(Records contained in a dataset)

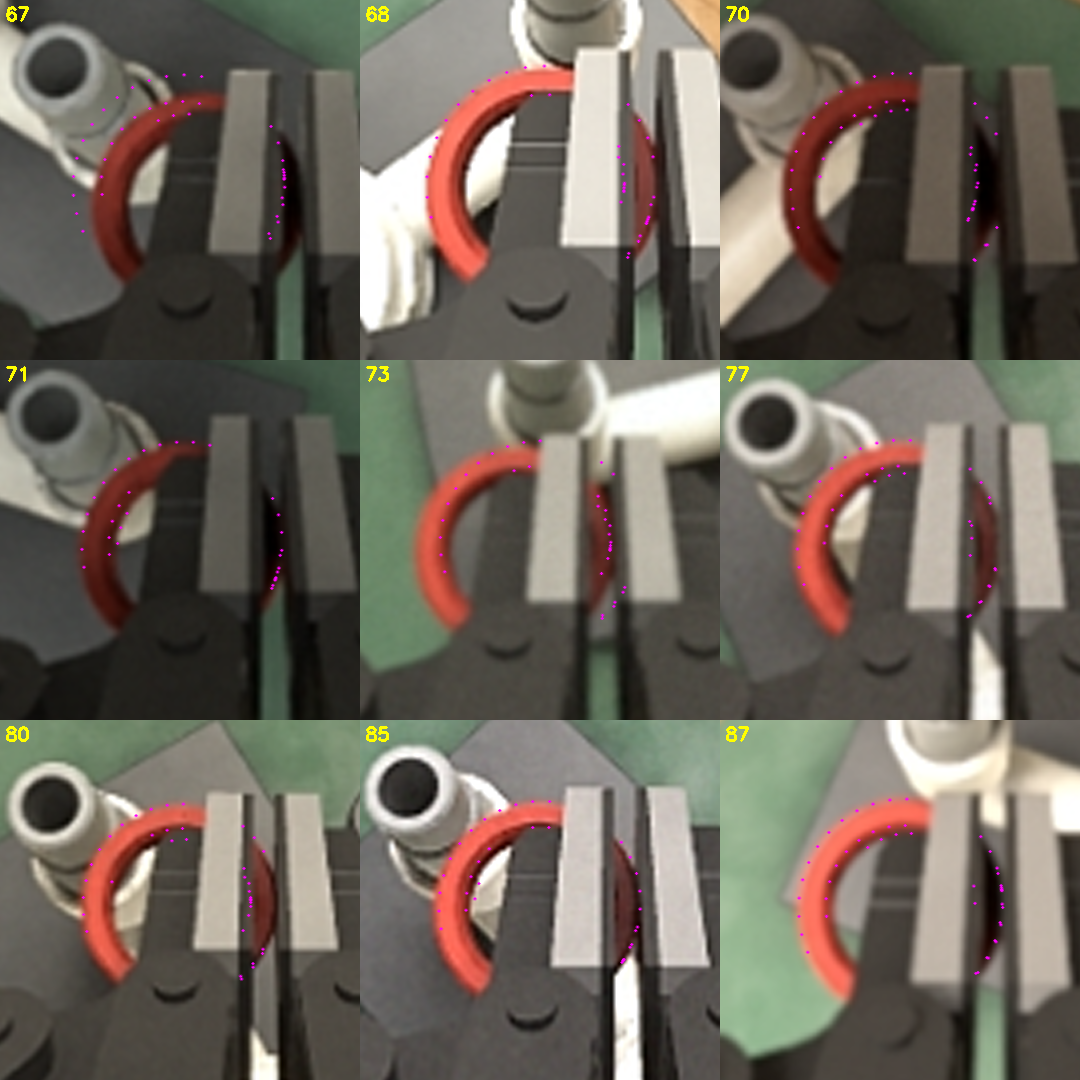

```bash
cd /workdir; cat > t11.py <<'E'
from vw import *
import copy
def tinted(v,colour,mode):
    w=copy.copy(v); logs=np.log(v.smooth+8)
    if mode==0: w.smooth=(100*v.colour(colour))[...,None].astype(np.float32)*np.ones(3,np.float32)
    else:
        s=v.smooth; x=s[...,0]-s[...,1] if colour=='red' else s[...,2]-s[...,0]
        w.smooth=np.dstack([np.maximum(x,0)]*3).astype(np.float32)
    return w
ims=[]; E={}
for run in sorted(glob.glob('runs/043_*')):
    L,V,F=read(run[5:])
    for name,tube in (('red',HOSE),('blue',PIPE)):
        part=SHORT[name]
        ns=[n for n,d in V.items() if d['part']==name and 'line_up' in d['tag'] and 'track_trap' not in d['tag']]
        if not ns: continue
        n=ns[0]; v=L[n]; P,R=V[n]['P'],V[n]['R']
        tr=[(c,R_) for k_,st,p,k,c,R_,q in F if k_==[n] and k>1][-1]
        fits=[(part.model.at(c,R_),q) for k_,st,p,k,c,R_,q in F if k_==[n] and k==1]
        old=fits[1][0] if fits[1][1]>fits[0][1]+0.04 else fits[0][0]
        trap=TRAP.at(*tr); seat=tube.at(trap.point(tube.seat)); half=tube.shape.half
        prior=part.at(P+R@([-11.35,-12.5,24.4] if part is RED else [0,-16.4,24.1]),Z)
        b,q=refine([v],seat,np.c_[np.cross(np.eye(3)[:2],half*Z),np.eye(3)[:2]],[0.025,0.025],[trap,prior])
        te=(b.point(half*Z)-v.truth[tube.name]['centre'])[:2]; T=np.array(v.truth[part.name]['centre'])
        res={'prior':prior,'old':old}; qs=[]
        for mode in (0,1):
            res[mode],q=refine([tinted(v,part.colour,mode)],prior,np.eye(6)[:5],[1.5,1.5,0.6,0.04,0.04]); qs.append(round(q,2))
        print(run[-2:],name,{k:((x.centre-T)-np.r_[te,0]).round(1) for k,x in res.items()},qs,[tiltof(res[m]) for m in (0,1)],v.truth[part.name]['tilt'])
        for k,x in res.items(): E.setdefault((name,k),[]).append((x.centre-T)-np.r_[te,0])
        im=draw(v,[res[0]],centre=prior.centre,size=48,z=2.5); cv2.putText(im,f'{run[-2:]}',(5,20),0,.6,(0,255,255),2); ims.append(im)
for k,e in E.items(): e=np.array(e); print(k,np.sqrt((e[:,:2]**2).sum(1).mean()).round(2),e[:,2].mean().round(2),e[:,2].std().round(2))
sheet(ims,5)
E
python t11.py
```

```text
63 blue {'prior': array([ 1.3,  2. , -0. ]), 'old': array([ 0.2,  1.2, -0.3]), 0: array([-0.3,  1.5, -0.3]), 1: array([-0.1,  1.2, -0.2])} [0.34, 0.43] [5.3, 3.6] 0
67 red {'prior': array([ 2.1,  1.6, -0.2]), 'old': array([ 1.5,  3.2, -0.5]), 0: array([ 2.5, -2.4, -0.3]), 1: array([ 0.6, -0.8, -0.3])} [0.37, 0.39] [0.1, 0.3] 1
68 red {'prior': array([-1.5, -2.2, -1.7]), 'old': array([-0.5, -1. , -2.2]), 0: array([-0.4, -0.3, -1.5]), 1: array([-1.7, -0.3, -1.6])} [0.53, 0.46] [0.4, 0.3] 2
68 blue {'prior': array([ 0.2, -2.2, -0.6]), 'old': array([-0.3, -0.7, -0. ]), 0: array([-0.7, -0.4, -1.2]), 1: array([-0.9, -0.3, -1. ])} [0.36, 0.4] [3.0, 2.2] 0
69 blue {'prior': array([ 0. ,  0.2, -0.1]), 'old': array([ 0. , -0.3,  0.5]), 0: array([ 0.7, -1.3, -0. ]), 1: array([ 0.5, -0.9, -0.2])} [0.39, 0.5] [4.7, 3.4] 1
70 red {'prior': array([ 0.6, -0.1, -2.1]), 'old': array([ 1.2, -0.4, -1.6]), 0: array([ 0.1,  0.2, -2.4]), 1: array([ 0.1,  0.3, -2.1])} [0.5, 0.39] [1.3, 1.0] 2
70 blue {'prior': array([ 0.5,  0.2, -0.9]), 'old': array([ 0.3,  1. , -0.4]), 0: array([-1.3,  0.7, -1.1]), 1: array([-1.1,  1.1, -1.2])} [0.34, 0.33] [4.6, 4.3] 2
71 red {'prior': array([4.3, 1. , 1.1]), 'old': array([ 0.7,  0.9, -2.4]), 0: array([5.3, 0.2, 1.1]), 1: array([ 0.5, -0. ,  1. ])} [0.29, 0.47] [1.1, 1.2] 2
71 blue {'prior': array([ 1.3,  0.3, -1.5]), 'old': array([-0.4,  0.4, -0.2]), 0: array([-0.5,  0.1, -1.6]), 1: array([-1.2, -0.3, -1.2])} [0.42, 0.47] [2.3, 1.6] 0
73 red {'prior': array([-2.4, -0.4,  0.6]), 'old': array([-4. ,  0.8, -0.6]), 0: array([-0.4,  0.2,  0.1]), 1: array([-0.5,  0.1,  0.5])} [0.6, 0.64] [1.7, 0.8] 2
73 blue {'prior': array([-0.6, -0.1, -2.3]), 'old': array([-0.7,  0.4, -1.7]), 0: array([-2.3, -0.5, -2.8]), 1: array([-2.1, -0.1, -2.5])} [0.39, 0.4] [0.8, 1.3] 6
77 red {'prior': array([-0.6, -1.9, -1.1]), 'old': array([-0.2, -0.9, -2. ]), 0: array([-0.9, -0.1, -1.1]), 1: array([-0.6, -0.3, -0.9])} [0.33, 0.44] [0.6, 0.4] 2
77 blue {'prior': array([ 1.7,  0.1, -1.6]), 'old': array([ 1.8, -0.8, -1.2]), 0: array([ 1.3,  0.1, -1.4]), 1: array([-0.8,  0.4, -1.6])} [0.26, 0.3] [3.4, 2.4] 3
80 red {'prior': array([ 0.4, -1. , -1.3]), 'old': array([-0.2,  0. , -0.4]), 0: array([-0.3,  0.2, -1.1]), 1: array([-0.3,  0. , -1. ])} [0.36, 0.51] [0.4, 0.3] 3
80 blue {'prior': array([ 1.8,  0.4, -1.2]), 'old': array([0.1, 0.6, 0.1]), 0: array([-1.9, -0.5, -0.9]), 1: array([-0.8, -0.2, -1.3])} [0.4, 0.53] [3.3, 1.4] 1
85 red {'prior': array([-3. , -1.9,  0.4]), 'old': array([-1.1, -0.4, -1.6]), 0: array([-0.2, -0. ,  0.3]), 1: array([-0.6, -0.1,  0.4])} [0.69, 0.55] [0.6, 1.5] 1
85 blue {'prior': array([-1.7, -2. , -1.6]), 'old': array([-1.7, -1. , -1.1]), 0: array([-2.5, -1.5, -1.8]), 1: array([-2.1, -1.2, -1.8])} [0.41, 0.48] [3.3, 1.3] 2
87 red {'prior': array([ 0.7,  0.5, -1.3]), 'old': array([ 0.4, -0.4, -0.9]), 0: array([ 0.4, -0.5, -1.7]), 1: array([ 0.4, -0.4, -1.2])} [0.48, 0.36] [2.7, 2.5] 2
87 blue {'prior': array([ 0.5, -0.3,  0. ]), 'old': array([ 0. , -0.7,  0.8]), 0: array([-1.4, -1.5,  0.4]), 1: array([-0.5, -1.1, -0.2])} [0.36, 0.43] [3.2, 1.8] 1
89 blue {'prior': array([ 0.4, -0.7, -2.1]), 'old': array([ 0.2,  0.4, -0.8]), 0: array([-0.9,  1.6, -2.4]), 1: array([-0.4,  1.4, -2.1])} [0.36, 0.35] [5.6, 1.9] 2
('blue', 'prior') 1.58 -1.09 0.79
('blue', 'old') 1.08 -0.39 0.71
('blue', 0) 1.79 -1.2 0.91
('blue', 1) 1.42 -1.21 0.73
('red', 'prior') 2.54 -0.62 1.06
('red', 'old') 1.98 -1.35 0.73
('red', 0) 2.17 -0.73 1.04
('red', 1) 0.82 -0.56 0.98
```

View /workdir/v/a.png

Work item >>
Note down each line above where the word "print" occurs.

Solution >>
        print(run[-2:],name,{k:((x.centre-T)-np.r_[te,0]).round(1) for k,x in res.items()},qs,[tiltof(res[m]) for m in (0,1)],v.truth[part.name]['tilt'])
for k,e in E.items(): e=np.array(e); print(k,np.sqrt((e[:,:2]**2).sum(1).mean()).round(2),e[:,2].mean().round(2),e[:,2].std().round(2))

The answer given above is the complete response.